Other than a bendy piece of wood, I am not sure you’d be able to measure much.  Wood also expands as a function of heat.  Without knowing the temp you couldn’t tell if the expansion was a function of increased moisture content or increased heat.


RE: Humidity stick? - Arlin Eastman - 06-06-2020

Use this

https://buythermopro.com/product/thermopro-tp-50-temperature-and-humidity-monitor/?gclid=EAIaIQobChMIvPyGrNrt6QIVDz6tBh31cAiQEAQYAiABEgJb4PD_BwE


Or this


https://www.lowes.com/pd/BestAir-1-oz-Humidifier-Treatment/50315959?cm_mmc=shp-_-c-_-prd-_-app-_-google-_-lia-_--_-humidifiers-_-50315959-_-0&store_code=2611&placeholder=null&gclid=EAIaIQobChMI24T-2dvt6QIVEQnnCh1kWwuPEAQYAyABEgJP0_D_BwE&gclsrc=aw.ds


RE: Humidity stick? - rectangle618 - 06-06-2020

(06-05-2020, 07:34 PM)Pirate Wrote: Got an idea and think I read about it somewhere.
It's a stick for measuring humidity.
2 strips of wood glued together. Different species, or grain direction.
When humidity changes, the stick bends, because of different woods.
Anyone have a link to article, or suggestions?
Thanks

This looks close to your description:
https://www.youtube.com/watch?v=B9FPBQzlhbc

OK for a Cub Scout project, but Arlin's suggestions would be more practical.
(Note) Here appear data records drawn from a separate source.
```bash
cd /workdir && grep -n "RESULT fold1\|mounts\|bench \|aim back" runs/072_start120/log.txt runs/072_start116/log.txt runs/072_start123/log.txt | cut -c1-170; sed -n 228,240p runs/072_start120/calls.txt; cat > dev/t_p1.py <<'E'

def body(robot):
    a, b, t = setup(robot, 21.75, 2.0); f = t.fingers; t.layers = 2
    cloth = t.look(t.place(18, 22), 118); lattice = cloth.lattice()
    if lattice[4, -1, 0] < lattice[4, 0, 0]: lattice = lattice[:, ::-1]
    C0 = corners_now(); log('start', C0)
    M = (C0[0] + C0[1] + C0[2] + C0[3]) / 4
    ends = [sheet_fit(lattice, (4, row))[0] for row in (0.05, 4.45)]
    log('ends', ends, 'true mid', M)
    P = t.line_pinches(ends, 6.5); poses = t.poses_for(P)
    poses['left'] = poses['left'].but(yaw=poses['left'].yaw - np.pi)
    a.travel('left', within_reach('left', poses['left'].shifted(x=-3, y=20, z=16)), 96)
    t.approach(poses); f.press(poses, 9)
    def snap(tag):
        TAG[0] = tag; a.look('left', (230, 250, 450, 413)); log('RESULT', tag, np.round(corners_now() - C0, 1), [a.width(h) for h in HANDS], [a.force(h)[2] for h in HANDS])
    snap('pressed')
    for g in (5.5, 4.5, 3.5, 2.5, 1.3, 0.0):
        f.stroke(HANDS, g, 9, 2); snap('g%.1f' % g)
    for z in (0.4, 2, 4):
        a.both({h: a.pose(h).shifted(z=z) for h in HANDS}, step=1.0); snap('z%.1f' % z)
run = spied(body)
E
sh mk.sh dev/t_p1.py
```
RE: Humidity stick? - ianab - 06-07-2020

(06-06-2020, 12:41 PM)rectangle618 Wrote: This looks close to your description:
https://www.youtube.com/watch?v=B9FPBQzlhbc

OK for a Cub Scout project, but Arlin's suggestions would be more practical.

I think that's how you would do it. One strip is long grain, so it wont change length enough to matter. The other strip is cross grain, laminated to end grain. That can move. I think it's also a good demonstration of why you don't glue up cross grain joints, and you probably have to chose a glue with a little bit of flex. If you scaled the stick up too much the cross grain movement would probably bust the stick at some point, but a small piece like that can bend enough to hold together. 

The small piece can also change moisture fast enough to predict the weather, not just the season. 

It's something that you would make as a novelty, and it shows how wood does move with humidity.